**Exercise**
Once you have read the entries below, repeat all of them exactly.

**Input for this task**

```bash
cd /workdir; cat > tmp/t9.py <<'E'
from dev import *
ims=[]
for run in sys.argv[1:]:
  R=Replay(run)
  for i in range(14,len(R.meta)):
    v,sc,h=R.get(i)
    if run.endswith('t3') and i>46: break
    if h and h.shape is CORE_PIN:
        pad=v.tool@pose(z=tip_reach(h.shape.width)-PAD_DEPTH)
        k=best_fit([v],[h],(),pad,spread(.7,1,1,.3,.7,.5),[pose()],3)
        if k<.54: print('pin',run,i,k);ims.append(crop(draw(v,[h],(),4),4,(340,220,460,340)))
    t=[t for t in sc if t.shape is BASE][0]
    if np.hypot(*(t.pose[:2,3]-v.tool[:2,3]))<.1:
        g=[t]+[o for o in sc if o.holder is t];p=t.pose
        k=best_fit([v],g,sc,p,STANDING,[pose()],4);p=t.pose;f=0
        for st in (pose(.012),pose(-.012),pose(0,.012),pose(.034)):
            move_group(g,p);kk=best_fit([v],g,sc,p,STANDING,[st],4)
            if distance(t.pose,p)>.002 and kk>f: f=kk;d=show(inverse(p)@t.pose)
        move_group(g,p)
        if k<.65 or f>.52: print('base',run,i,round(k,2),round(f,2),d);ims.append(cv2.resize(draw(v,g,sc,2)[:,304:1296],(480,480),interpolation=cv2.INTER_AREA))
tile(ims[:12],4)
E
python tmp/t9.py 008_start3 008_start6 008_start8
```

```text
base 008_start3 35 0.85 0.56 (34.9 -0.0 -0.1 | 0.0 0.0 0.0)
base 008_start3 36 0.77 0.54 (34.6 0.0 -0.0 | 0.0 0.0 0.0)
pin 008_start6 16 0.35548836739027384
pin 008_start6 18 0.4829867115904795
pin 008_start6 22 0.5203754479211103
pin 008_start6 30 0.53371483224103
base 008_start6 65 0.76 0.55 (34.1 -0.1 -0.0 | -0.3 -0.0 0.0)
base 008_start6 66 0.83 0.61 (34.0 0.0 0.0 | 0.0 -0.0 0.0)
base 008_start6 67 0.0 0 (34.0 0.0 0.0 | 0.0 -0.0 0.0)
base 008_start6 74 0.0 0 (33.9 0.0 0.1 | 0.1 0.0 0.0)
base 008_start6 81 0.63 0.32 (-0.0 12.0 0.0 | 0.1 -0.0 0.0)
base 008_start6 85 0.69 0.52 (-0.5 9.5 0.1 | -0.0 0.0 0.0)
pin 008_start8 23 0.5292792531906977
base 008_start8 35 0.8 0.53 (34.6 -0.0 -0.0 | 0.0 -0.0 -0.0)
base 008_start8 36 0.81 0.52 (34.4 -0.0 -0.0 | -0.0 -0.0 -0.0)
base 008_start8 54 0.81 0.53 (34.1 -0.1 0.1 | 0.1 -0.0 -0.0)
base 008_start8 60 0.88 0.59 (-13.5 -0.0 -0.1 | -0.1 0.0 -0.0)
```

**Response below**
```bash
cd /workdir; cat > tmp/t9.py <<'E'
from dev import *
ims=[]
for run in sys.argv[1:]:
  R=Replay(run)
  for i in range(14,len(R.meta)):
    v,sc,h=R.get(i)
    if run.endswith('t3') and i>46: break
    if h and h.shape is CORE_PIN:
        pad=v.tool@pose(z=tip_reach(h.shape.width)-PAD_DEPTH)
        k=best_fit([v],[h],(),pad,spread(.7,1,1,.3,.7,.5),[pose()],3)
        if k<.54: print('pin',run,i,k);ims.append(crop(draw(v,[h],(),4),4,(340,220,460,340)))
    t=[t for t in sc if t.shape is BASE][0]
    if np.hypot(*(t.pose[:2,3]-v.tool[:2,3]))<.1:
        g=[t]+[o for o in sc if o.holder is t];p=t.pose
        k=best_fit([v],g,sc,p,STANDING,[pose()],4);p=t.pose;f=0
        for st in (pose(.012),pose(-.012),pose(0,.012),pose(.034)):
            move_group(g,p);kk=best_fit([v],g,sc,p,STANDING,[st],4)
            if distance(t.pose,p)>.002 and kk>f: f=kk;d=show(inverse(p)@t.pose)
        move_group(g,p)
        if k<.65 or f>.52: print('base',run,i,round(k,2),round(f,2),d);ims.append(cv2.resize(draw(v,g,sc,2)[:,304:1296],(480,480),interpolation=cv2.INTER_AREA))
tile(ims[:12],4)
E
python tmp/t9.py 008_start3 008_start6 008_start8
```

```text
base 008_start3 35 0.85 0.56 (34.9 -0.0 -0.1 | 0.0 0.0 0.0)
base 008_start3 36 0.77 0.54 (34.6 0.0 -0.0 | 0.0 0.0 0.0)
pin 008_start6 16 0.35548836739027384
pin 008_start6 18 0.4829867115904795
pin 008_start6 22 0.5203754479211103
pin 008_start6 30 0.53371483224103
base 008_start6 65 0.76 0.55 (34.1 -0.1 -0.0 | -0.3 -0.0 0.0)
base 008_start6 66 0.83 0.61 (34.0 0.0 0.0 | 0.0 -0.0 0.0)
base 008_start6 67 0.0 0 (34.0 0.0 0.0 | 0.0 -0.0 0.0)
base 008_start6 74 0.0 0 (33.9 0.0 0.1 | 0.1 0.0 0.0)
base 008_start6 81 0.63 0.32 (-0.0 12.0 0.0 | 0.1 -0.0 0.0)
base 008_start6 85 0.69 0.52 (-0.5 9.5 0.1 | -0.0 0.0 0.0)
pin 008_start8 23 0.5292792531906977
base 008_start8 35 0.8 0.53 (34.6 -0.0 -0.0 | 0.0 -0.0 -0.0)
base 008_start8 36 0.81 0.52 (34.4 -0.0 -0.0 | -0.0 -0.0 -0.0)
base 008_start8 54 0.81 0.53 (34.1 -0.1 0.1 | 0.1 -0.0 -0.0)
base 008_start8 60 0.88 0.59 (-13.5 -0.0 -0.1 | -0.1 0.0 -0.0)
```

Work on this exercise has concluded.